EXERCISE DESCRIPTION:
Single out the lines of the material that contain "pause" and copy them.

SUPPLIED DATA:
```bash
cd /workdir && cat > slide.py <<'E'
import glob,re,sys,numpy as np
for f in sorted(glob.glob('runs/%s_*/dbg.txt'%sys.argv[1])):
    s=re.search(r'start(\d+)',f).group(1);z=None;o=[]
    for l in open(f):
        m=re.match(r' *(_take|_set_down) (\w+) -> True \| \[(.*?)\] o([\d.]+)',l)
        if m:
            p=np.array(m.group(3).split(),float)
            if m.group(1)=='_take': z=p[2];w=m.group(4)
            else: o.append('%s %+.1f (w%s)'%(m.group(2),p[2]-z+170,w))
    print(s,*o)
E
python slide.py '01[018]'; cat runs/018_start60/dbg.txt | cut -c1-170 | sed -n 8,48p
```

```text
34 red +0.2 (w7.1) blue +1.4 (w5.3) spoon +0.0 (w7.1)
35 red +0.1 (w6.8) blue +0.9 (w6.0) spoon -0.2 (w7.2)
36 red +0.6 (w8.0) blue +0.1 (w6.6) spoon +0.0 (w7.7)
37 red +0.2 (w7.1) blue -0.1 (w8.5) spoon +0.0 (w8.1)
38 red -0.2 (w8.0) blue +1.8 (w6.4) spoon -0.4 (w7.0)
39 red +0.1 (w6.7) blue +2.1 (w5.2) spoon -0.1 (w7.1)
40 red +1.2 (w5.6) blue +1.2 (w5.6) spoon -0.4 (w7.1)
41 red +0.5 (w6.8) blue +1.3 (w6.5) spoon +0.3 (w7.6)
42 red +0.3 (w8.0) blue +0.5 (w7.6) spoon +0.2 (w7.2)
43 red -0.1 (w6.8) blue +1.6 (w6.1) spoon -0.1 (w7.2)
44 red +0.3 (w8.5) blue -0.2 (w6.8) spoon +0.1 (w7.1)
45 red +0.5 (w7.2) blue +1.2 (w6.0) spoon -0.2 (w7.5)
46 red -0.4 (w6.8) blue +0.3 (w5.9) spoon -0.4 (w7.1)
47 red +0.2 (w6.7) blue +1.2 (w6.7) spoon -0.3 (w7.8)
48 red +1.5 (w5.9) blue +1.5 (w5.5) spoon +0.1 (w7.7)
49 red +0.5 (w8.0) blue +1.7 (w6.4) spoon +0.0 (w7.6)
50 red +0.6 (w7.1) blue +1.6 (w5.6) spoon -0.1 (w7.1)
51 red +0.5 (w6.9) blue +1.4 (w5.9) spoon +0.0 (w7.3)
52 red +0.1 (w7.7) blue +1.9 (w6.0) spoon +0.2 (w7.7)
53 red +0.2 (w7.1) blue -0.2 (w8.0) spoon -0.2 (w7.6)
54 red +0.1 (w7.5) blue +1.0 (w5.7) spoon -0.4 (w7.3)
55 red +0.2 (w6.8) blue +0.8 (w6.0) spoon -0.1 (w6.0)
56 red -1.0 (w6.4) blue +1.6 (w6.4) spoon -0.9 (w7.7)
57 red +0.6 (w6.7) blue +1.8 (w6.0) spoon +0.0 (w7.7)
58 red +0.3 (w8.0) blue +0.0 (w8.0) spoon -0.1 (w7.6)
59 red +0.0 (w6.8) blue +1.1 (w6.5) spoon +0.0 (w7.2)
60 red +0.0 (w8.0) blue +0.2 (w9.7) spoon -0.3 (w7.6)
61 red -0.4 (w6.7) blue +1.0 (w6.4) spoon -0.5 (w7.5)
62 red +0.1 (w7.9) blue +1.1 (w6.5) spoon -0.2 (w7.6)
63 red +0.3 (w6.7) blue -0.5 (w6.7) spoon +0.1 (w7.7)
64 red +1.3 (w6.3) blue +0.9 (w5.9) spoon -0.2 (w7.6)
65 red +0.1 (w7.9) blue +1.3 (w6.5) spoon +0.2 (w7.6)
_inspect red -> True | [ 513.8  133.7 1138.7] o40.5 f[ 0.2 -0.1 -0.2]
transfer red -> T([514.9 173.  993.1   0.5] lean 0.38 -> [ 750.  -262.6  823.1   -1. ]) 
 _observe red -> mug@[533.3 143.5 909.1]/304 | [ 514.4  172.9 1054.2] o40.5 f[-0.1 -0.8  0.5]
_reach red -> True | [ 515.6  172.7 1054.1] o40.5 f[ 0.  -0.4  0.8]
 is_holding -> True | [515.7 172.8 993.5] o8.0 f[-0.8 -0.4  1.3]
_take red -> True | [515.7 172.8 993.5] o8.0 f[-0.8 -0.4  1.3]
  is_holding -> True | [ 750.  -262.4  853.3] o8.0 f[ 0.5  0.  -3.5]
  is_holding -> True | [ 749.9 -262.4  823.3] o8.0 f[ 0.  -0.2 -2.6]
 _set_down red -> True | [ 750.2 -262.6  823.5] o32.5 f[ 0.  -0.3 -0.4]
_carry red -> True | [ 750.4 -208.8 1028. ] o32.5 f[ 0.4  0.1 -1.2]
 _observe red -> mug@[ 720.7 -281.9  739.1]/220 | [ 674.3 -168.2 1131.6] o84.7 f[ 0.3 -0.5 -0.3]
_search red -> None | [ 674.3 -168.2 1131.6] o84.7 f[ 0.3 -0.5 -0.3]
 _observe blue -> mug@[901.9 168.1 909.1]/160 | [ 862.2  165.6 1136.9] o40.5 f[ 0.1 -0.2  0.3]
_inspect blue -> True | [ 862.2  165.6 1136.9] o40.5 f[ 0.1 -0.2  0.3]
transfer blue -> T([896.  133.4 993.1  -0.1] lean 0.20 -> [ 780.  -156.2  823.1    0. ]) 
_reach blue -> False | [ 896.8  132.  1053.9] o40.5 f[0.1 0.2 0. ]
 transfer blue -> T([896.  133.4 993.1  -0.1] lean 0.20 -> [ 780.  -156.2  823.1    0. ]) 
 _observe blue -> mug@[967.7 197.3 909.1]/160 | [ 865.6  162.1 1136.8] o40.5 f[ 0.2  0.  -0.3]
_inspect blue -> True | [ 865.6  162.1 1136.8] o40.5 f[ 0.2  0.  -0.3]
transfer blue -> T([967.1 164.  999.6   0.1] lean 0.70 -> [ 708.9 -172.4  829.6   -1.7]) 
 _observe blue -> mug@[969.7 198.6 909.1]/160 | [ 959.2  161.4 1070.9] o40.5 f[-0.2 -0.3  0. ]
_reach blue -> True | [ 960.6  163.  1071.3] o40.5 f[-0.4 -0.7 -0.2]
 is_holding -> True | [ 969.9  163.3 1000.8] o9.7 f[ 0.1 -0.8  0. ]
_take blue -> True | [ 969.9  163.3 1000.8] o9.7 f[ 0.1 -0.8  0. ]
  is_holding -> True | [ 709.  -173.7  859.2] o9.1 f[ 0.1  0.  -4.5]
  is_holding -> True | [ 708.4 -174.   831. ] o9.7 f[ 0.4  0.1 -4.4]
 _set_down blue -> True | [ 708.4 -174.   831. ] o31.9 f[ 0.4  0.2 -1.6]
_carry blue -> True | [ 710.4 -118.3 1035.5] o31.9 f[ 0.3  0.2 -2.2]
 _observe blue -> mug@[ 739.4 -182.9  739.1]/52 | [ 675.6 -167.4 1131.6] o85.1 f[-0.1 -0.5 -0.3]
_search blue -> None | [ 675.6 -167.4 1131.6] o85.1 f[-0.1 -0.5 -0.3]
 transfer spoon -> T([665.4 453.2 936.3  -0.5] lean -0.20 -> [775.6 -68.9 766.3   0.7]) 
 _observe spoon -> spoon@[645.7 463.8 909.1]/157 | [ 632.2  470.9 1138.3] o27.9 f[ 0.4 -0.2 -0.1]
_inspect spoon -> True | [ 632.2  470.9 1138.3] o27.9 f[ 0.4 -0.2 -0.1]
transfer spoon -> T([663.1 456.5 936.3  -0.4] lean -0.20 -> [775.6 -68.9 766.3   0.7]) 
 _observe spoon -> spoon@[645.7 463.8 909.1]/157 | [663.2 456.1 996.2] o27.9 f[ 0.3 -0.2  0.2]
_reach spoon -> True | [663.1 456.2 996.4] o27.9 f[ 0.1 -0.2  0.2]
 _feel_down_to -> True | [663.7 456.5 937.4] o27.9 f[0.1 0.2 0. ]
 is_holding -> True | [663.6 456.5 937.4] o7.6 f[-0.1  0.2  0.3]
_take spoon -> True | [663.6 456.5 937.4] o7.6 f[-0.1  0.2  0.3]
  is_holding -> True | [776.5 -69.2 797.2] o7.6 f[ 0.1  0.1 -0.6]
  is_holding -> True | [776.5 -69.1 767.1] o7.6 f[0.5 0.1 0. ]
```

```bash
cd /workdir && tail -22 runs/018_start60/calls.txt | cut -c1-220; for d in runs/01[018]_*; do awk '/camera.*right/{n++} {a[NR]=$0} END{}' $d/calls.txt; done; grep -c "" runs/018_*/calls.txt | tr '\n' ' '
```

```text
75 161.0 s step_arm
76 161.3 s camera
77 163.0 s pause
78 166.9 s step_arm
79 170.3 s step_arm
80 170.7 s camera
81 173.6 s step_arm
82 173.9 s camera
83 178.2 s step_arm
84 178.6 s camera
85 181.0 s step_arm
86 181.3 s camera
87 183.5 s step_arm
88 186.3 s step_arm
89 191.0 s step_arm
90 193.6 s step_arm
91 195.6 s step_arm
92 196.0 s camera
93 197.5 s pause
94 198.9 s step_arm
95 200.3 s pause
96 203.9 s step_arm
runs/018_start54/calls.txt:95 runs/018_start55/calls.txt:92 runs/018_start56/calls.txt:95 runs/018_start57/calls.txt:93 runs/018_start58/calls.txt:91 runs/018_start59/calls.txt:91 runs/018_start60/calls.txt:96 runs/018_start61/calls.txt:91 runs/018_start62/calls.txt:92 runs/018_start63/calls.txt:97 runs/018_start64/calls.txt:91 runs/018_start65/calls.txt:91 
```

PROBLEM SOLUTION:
77 163.0 s pause
93 197.5 s pause
95 200.3 s pause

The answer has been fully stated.